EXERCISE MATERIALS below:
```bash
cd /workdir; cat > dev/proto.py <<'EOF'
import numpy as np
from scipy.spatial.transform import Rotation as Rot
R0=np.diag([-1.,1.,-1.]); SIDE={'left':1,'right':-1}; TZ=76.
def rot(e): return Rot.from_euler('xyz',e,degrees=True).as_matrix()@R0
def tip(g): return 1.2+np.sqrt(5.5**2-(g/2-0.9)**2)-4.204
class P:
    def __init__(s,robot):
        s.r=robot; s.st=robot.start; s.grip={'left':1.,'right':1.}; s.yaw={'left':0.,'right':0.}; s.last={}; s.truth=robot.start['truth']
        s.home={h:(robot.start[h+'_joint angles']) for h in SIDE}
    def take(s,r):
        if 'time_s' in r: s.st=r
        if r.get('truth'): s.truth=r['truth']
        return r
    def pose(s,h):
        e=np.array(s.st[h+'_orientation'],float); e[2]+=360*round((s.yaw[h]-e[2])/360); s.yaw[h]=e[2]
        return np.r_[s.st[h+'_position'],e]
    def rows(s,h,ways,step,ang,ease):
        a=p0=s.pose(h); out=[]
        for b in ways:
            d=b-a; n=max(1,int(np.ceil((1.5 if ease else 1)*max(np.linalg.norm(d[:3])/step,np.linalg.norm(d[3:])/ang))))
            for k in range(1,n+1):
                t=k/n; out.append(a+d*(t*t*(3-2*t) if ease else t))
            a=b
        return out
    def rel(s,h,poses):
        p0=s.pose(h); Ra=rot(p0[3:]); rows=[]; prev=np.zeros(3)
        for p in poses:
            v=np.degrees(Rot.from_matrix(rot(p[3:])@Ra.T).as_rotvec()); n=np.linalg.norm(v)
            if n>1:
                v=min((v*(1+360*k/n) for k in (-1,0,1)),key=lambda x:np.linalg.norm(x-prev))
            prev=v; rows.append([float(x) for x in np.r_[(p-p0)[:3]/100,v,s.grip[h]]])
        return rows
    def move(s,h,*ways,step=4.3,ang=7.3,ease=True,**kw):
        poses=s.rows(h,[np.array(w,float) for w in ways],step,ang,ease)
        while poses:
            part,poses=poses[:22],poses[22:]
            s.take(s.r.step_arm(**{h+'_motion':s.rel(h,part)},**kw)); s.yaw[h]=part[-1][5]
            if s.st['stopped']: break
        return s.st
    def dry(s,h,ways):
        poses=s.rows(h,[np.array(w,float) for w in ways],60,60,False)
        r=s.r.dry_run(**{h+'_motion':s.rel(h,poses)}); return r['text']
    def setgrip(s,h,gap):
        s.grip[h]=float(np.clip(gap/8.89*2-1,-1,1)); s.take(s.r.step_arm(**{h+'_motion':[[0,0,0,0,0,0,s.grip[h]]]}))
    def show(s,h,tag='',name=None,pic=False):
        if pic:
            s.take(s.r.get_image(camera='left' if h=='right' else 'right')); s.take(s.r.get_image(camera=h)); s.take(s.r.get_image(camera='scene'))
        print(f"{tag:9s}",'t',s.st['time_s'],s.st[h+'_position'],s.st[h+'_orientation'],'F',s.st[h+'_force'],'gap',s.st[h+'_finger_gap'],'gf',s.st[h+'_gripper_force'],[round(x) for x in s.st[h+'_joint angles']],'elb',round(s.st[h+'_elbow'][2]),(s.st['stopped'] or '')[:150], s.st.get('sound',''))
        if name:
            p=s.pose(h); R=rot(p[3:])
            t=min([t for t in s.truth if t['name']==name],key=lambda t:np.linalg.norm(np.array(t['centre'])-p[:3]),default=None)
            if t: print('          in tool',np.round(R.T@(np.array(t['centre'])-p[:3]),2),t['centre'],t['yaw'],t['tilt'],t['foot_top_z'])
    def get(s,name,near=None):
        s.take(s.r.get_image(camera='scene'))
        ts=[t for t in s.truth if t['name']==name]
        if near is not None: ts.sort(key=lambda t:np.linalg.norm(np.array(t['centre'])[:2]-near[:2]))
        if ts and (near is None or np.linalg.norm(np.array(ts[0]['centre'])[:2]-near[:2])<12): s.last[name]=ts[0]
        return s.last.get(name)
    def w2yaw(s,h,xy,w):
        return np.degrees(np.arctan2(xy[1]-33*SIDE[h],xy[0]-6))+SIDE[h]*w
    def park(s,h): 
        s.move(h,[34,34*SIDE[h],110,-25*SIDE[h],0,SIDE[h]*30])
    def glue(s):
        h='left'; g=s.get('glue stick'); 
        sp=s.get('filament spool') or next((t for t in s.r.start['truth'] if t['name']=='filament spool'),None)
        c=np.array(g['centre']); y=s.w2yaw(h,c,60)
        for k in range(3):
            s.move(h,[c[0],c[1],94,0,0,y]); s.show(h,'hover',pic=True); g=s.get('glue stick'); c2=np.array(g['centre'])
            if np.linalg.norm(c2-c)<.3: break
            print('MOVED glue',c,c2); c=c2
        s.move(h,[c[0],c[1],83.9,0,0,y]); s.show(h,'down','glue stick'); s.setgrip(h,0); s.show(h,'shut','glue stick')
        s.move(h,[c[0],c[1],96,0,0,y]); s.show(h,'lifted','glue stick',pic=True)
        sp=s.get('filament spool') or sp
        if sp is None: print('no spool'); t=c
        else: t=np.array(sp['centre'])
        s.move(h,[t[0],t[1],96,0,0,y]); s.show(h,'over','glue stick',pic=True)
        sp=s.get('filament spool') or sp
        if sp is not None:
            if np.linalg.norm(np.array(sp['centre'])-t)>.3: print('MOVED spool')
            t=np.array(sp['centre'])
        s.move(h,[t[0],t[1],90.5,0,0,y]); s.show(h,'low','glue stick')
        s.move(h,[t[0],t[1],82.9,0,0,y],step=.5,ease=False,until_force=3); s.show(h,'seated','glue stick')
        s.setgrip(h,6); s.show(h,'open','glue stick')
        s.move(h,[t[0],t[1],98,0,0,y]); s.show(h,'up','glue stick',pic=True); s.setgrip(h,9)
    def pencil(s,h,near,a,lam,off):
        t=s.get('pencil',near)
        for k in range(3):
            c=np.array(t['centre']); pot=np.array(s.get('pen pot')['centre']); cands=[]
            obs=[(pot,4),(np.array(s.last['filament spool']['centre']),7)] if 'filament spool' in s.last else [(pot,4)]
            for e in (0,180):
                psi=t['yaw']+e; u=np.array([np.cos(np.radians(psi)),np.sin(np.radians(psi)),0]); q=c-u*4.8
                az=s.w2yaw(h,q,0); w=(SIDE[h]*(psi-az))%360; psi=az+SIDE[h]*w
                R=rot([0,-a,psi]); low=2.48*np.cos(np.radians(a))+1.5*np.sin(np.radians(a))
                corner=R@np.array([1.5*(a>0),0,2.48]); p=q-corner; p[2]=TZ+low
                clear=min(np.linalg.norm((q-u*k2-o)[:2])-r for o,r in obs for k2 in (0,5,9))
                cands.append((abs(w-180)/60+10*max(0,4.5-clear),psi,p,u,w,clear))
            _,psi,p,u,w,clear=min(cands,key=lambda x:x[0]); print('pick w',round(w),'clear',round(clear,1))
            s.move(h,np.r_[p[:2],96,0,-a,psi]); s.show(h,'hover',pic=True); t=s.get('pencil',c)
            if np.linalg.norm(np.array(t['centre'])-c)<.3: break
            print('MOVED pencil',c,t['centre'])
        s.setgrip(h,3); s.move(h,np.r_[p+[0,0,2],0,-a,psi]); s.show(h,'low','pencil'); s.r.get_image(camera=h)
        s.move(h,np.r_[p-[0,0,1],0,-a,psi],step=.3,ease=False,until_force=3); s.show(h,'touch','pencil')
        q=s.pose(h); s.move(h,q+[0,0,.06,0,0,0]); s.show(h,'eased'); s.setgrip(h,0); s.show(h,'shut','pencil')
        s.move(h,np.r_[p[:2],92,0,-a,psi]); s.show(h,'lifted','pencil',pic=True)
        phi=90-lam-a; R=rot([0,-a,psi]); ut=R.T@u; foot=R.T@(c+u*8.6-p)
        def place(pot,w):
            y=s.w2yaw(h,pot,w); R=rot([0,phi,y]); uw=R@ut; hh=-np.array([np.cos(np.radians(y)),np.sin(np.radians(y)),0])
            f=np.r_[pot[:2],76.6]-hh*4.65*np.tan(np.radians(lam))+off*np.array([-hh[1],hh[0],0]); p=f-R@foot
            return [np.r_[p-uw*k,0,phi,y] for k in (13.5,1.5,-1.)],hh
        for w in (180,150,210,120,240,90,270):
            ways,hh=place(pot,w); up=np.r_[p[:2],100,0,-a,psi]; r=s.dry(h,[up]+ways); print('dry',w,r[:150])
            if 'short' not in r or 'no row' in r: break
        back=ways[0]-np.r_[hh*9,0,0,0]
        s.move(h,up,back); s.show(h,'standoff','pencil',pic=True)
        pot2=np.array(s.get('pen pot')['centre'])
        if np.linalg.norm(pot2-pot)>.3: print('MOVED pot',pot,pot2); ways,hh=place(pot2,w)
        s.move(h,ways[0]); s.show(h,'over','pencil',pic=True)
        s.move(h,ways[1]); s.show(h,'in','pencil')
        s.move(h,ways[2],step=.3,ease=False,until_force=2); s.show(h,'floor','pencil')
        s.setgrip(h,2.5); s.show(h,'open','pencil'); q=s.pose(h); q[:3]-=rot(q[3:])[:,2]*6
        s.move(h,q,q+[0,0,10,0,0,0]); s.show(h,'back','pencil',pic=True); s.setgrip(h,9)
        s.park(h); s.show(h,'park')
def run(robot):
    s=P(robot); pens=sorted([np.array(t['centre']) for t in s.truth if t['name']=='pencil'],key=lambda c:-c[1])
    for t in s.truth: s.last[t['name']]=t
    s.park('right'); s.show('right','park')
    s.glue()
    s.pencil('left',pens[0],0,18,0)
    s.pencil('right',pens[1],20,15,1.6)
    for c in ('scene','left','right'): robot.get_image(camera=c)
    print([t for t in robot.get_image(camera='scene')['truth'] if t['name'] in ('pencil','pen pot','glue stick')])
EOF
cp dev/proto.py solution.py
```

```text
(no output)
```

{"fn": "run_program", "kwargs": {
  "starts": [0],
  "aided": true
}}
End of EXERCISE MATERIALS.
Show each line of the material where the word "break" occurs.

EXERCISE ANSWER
            if s.st['stopped']: break
            if np.linalg.norm(c2-c)<.3: break
            if np.linalg.norm(np.array(t['centre'])-c)<.3: break
            if 'short' not in r or 'no row' in r: break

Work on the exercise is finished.